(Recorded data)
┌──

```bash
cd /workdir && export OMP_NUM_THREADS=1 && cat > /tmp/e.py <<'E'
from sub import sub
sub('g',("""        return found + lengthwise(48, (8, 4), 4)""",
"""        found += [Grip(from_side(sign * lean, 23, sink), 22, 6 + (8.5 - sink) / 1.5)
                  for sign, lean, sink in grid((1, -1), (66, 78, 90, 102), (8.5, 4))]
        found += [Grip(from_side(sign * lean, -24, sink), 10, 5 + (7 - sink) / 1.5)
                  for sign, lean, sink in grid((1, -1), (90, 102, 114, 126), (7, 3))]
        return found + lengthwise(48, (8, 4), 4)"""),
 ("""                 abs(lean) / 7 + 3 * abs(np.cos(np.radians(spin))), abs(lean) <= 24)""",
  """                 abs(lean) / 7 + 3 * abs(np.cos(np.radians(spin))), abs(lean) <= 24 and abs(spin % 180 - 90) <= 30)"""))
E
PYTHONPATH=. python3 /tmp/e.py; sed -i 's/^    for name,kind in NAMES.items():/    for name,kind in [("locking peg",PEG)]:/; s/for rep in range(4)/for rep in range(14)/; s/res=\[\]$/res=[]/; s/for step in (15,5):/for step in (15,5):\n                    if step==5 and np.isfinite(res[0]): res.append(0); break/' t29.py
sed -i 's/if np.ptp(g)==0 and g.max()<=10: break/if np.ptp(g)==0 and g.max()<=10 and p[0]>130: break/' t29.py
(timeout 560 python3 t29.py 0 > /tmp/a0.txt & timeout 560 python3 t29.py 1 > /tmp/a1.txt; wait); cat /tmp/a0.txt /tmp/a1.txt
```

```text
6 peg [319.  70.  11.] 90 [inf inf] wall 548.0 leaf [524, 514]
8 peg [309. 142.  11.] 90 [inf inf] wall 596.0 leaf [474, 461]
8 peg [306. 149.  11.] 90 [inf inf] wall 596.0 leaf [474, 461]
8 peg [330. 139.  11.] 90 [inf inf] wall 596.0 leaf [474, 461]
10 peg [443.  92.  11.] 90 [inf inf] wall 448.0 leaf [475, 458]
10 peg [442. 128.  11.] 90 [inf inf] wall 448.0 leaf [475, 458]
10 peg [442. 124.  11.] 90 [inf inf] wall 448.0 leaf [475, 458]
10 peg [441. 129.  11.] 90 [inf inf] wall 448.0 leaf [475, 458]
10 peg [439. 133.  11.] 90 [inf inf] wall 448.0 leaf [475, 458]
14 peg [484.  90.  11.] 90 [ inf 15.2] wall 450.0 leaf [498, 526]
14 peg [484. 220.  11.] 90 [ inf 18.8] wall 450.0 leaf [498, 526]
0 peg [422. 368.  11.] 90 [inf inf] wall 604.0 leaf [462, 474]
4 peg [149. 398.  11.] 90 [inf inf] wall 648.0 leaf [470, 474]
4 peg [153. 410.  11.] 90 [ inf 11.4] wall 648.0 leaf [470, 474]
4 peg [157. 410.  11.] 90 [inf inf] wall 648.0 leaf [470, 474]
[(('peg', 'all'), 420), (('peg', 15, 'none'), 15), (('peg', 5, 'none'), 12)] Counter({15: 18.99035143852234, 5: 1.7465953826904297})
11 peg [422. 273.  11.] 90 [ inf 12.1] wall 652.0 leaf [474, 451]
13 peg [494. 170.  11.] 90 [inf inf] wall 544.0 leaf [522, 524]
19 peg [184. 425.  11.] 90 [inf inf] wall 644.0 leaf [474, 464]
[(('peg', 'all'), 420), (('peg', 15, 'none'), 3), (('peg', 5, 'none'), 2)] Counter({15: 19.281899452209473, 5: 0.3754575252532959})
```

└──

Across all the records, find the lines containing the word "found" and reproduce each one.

sub('g',("""        return found + lengthwise(48, (8, 4), 4)""",
"""        found += [Grip(from_side(sign * lean, 23, sink), 22, 6 + (8.5 - sink) / 1.5)
        found += [Grip(from_side(sign * lean, -24, sink), 10, 5 + (7 - sink) / 1.5)
        return found + lengthwise(48, (8, 4), 4)"""),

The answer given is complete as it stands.